ECE2024 Poster Presentations Thyroid (58 abstracts)
1Hospital Prof Dr Fernando Fonseca
Introduction: Thyroid fine-needle aspiration cytology (TFNA) is a widely used diagnostic method that is generally safe. Aiming to reduce haemorrhage doctors frequently advise patients to withdrawal antithrombotic/anticoagulant (AT/AC) drugs before TFNA. There are no guidelines recommending so and the so called novel anticoagulants have been poorly studied in this context. Some patients are likely being exposed to increased thrombotic risk unnecessarily. Evidence is little but increasing indicating no extra risk of haemorrhagic complications and possibly no need of antithrombotic/anticoagulant (AT/AC) drug withdrawal.
Objective: To compare the incidence of haemorrhage in patients with and without AT/AC drugs during FNA in our centre.
Method: Retrospective observational study of the FNAs performed between the 1st of may 2019 and the 31st of december 2021. Records of haemorrhage and drug treatment were made prospectively during FNA. All FNAs were performed by the same operator, using the same technique and needle gauge. In warfine treated patients FNA was performed if INR was 2-3.
Results: We evaluated 491 FNAs, patients average age was 61y.o. The general incidence of haemorrhage was 3.6%. Of the patients with this complication only 2 were taking AT/AC drugs (11%), one had stopped aspirin 3days, the other stopped dabigatran 1week and the rest was off any AT/AC drugs. The total of patients treated with AT/AC drugs was 78 (16%). In this group the incidence of haemorrhage was 2.5%, represents 2 patients both treated with antithrombotic drugs (one aspirin and the other clopidogrel). There were no haemorrhages with enoxaparin nor with any oral anticoagulant. There was no statistically significant difference (SSD) (p 0, 63) in the incidence of haemorrhages in the treated vs untreated group (n=348). There was no SSD (p 0, 30) in the incidence of haemorrhages in the treated group vs the group that stopped therapy 24h to 3days before the procedure (n=16). There was no SSD (p 0, 46) in the incidence of haemorrhages between the group that stopped therapy 24h to 3days before the procedure and the group that stopped therapy 4days to 1month before the procedure (n=13).

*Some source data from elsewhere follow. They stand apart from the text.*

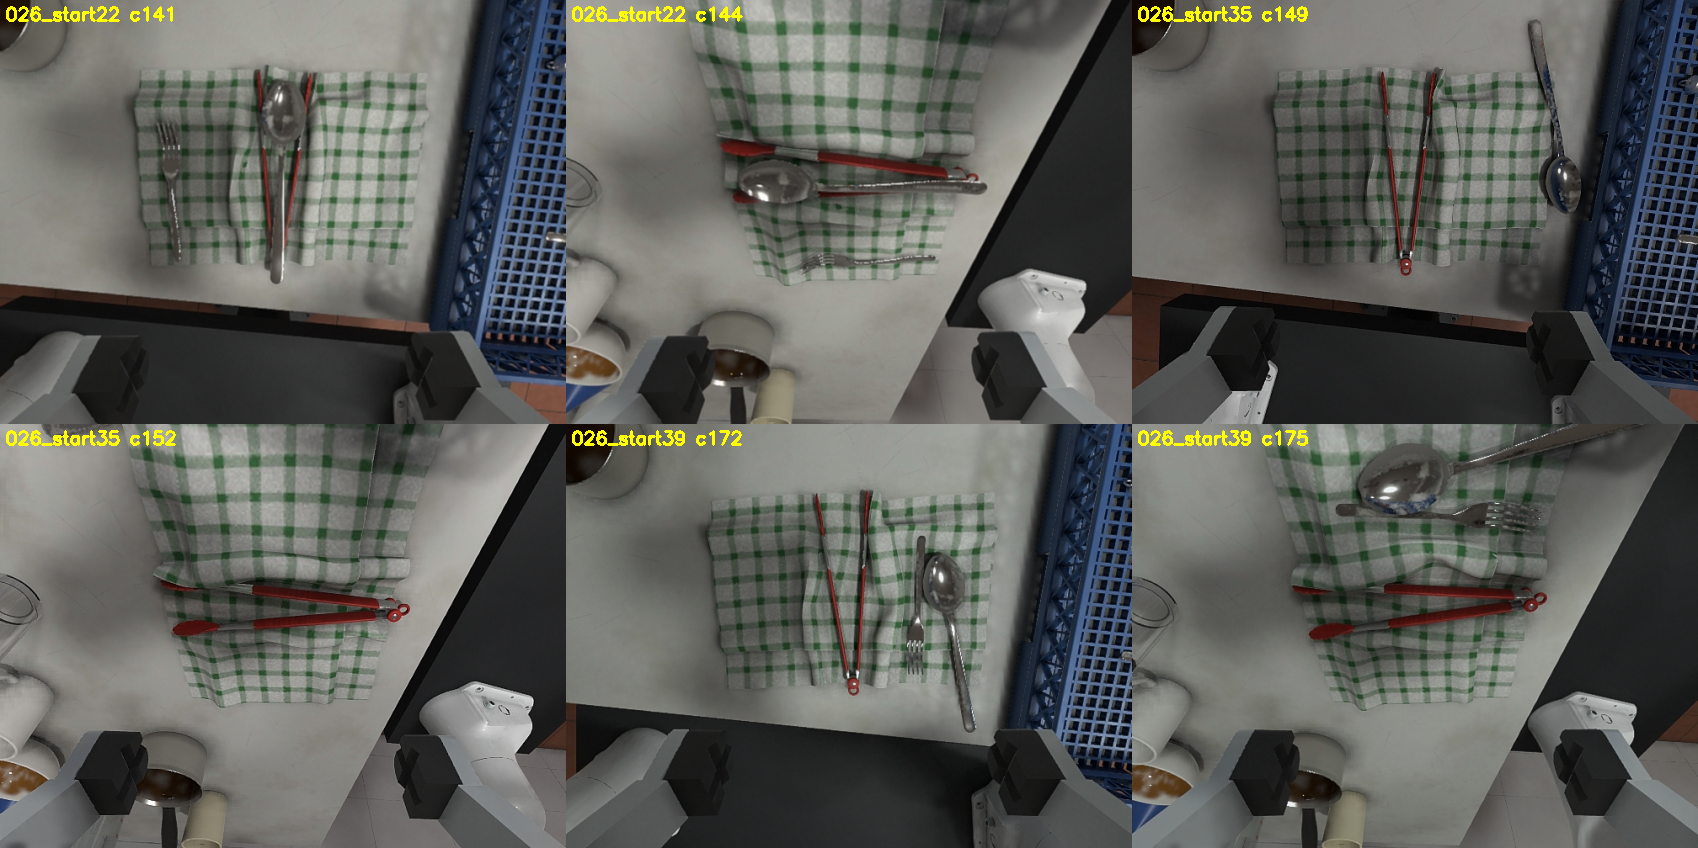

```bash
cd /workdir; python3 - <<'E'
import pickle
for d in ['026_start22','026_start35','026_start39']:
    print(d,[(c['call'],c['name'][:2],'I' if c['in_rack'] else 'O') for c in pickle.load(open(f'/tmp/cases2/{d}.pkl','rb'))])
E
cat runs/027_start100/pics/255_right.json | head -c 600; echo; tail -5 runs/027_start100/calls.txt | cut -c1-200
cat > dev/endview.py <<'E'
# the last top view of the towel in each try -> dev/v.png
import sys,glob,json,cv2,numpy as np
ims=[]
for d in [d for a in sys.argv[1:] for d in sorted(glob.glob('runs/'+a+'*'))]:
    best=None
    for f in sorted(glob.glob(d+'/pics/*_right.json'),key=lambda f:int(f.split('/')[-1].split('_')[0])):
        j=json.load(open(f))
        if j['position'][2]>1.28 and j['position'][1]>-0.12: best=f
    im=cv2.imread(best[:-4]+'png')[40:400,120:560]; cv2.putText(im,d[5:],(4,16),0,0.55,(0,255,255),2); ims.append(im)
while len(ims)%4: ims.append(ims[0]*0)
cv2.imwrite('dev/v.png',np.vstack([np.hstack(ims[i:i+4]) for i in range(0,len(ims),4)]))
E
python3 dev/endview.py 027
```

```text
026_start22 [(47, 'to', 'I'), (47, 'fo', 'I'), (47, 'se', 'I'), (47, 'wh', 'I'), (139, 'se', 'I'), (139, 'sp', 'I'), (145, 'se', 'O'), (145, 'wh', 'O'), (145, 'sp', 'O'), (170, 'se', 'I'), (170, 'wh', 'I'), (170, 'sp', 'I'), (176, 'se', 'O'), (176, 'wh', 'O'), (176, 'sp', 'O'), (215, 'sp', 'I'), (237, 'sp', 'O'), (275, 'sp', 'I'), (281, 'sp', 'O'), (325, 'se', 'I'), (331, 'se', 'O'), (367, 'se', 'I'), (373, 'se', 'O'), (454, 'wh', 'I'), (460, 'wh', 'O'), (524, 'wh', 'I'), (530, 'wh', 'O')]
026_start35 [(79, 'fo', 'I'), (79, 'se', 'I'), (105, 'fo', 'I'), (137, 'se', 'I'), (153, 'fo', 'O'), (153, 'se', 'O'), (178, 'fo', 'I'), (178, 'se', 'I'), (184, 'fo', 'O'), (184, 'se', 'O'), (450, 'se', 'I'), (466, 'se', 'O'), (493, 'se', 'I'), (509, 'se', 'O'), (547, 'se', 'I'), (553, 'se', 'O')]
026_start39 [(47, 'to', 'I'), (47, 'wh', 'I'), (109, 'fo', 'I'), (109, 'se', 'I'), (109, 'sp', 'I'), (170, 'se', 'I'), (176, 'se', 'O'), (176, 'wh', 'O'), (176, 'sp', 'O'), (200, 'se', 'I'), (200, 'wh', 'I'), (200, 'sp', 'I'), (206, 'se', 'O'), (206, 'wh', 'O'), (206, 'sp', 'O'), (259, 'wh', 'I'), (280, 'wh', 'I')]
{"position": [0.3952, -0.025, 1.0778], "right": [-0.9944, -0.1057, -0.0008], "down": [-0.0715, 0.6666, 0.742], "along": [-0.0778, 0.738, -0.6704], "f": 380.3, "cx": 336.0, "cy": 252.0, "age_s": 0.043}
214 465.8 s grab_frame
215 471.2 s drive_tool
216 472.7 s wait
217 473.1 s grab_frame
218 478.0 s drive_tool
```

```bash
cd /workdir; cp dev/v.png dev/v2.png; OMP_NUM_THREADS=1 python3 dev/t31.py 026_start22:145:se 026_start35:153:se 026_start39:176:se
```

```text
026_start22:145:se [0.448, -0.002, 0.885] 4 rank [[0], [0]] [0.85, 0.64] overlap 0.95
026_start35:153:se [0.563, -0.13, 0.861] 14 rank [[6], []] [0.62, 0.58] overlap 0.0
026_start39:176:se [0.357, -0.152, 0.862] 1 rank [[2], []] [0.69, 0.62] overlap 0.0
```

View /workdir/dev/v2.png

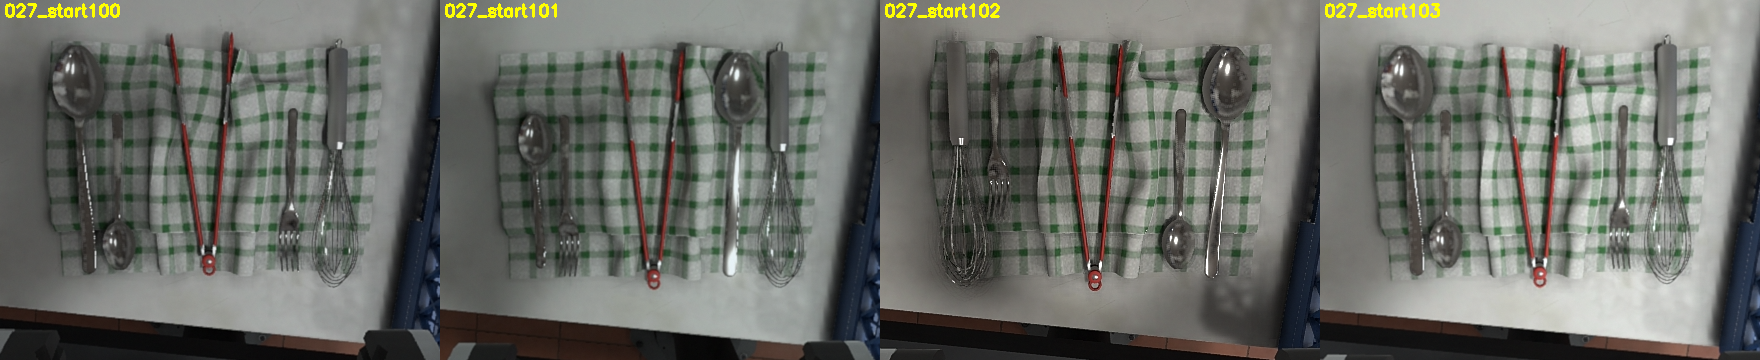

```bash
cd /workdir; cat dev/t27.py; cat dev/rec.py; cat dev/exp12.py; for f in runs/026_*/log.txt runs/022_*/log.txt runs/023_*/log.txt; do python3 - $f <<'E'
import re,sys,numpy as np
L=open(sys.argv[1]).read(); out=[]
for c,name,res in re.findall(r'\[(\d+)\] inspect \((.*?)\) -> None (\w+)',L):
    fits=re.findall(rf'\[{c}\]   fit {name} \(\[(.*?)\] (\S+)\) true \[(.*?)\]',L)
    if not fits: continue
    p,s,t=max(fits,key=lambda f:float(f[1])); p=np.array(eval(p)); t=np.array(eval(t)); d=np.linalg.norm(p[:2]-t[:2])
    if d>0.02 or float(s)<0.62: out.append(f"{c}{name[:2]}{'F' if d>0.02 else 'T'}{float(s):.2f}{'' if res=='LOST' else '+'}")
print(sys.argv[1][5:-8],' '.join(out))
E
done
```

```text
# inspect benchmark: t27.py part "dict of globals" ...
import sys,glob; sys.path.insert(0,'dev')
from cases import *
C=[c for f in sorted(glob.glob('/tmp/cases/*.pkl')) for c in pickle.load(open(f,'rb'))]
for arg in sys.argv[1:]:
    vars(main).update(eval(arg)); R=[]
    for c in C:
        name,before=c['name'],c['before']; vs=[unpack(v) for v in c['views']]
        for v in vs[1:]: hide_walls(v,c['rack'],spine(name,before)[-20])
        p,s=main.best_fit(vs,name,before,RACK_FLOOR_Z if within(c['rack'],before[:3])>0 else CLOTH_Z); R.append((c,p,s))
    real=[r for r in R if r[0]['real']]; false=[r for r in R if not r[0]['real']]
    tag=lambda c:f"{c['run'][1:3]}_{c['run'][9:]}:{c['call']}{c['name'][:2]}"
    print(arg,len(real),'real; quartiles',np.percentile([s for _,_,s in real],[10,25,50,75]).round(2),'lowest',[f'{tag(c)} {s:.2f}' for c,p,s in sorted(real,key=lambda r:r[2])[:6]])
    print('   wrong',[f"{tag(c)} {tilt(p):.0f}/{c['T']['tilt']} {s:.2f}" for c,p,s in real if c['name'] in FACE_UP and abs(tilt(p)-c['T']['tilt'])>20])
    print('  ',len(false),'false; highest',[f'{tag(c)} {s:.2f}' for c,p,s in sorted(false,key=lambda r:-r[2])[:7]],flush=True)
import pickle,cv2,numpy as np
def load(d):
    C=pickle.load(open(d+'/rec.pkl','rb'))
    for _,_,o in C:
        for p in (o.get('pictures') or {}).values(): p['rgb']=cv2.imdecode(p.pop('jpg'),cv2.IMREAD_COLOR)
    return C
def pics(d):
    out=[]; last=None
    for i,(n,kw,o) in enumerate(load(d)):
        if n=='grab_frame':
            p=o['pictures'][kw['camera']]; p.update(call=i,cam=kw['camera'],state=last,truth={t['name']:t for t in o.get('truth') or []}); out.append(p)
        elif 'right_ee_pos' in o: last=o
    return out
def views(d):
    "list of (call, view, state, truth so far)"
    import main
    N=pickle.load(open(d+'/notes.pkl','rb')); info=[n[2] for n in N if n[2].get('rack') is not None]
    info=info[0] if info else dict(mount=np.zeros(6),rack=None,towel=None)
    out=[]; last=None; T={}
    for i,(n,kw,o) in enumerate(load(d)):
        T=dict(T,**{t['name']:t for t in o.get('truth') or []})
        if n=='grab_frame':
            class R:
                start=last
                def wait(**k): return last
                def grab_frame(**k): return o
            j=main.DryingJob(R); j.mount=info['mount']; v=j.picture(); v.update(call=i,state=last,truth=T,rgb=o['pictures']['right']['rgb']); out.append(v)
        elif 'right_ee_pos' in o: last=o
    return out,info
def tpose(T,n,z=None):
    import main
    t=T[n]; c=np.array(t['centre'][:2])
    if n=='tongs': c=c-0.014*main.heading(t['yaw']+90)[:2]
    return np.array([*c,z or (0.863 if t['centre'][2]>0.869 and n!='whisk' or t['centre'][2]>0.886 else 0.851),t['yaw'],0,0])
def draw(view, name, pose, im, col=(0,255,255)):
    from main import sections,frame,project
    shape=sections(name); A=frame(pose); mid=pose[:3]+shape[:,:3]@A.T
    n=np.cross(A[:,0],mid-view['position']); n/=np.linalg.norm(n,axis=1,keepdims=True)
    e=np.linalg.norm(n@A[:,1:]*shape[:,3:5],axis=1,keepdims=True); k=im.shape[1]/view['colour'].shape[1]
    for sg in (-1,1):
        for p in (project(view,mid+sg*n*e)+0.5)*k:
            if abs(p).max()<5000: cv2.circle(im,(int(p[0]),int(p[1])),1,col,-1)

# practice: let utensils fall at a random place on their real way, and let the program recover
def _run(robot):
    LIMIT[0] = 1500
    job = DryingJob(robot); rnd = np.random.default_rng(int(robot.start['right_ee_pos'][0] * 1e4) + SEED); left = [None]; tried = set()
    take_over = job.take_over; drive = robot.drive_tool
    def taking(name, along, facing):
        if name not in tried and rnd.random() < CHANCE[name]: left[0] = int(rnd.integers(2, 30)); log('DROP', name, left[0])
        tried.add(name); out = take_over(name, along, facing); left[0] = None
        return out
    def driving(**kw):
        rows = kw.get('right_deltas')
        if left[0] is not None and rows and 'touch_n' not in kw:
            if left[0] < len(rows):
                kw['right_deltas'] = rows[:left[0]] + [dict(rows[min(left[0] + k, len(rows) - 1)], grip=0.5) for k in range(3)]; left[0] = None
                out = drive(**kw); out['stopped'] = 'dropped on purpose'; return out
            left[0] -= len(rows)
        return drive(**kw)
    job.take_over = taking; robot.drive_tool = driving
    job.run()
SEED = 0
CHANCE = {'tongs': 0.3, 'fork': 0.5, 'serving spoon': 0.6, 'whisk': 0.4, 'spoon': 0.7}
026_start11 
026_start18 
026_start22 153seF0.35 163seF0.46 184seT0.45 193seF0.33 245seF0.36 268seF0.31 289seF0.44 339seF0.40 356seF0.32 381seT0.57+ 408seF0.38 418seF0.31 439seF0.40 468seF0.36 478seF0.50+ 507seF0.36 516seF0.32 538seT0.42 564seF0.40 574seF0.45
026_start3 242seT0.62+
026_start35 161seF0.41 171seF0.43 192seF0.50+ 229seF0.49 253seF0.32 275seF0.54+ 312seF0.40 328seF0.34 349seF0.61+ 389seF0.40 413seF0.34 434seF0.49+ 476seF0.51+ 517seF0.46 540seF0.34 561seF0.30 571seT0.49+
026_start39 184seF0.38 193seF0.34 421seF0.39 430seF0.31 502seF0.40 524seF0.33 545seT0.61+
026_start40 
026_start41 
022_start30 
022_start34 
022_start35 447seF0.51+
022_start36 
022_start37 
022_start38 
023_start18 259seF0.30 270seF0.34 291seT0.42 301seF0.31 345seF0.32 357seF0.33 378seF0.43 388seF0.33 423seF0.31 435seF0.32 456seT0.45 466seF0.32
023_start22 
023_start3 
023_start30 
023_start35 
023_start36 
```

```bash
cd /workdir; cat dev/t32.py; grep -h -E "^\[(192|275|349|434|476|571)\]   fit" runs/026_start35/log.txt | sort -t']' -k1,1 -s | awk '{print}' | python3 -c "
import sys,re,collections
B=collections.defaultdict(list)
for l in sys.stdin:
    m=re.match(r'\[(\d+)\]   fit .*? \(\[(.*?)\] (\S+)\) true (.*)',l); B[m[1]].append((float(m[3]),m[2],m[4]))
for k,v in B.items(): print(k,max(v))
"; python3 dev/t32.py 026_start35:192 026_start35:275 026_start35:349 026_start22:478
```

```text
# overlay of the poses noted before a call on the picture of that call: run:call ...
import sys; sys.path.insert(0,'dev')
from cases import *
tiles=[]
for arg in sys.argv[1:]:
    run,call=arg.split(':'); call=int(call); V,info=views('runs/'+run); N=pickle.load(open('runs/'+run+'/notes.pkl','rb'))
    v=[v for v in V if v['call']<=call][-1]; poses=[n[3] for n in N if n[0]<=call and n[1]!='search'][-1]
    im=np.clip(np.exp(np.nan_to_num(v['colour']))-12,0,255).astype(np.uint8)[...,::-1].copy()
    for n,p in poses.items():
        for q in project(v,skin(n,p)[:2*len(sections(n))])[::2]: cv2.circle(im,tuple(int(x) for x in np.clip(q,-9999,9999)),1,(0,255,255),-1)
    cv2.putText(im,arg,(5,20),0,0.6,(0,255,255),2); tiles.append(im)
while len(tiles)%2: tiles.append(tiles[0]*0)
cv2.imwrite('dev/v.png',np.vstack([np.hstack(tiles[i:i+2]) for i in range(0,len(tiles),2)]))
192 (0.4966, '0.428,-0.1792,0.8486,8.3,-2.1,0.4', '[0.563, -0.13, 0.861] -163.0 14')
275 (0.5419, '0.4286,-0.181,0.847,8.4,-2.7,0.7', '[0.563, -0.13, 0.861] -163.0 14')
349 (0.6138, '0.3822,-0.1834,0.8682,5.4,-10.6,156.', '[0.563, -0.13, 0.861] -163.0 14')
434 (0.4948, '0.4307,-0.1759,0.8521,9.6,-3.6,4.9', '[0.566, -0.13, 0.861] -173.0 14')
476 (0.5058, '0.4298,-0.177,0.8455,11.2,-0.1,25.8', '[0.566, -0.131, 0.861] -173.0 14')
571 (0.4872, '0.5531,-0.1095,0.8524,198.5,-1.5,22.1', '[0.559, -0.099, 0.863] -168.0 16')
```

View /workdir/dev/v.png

Conclusion: There was no significant association of haemorrhage with drug treatment. The incidence of complications was lower in the treated group. There were no complications in patients treated with anticoagulants, haemorrhage occurred in patients taking antithrombotic drugs only (the incidence was lower than in the untreated group). To withdrawal AT/AC drugs before the procedure did not provide a statistically significant decrease in haemorrhagic complications.